Cependant, les choses ont changé après ces crises. Il n’est plus nécessaire de garder une distance, pourtant nous allons moins souvent au bureau. Après la crise financière, les gens ont cessé de croire aux « experts ». Alors peut-être que le changement est différent de ce que nous pensons à l’avance, mais vous pouvez l’appeler un tournant.

C’est très humain de ne pas voir de quoi on est au milieu. George Orwell a écrit : «Pour voir ce qui est devant son nez, il faut une lutte constante.

La question est maintenant de savoir ce qui cause cette crise de l’énergie et des coûts. (J’aimerais entendre ce que vous en pensez; faites le moi savoir à Twitter ou alors LinkedIn.) À première vue, vous pourriez penser : peu.
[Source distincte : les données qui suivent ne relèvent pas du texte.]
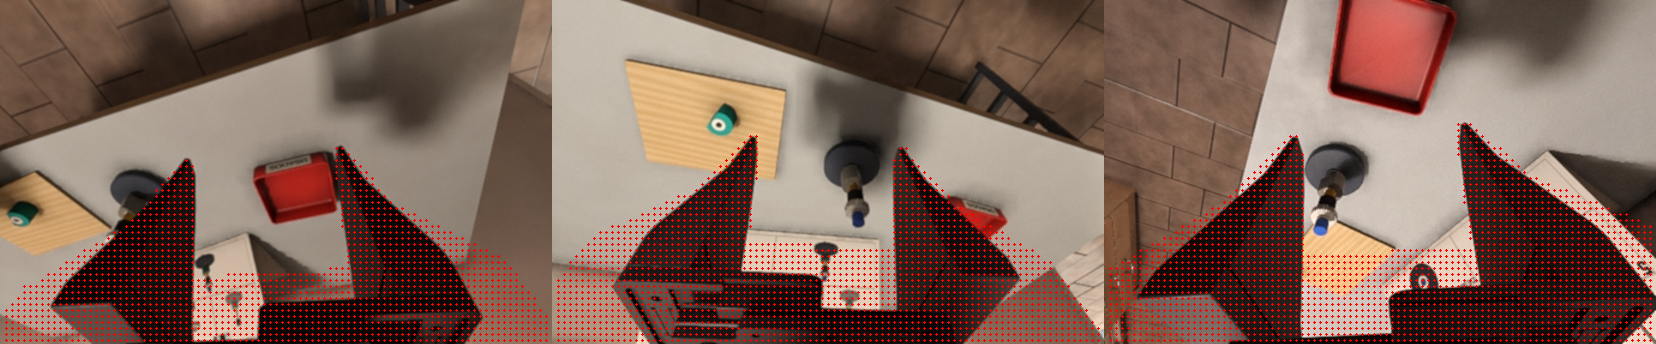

Après tout, aucune contraction économique profonde n’est prévue jusqu’à présent. Les gouvernements amortissent en partie le coup.

Pourtant, je lis partout des analyses concernées. Nous sommes en polycrise selon l’historien Adam Tooze: différents chocs interagissent. La grande perturbation Gillian Tett ça dans le Financial Times. Tett doute que les années stables que nous appelons « normales » reviendront. Cela pourrait devenir un moment où les fluctuations de prix et les chocs deviennent plus courants, a suggéré Isabelle Schnabel de la Banque centrale européenne cet été.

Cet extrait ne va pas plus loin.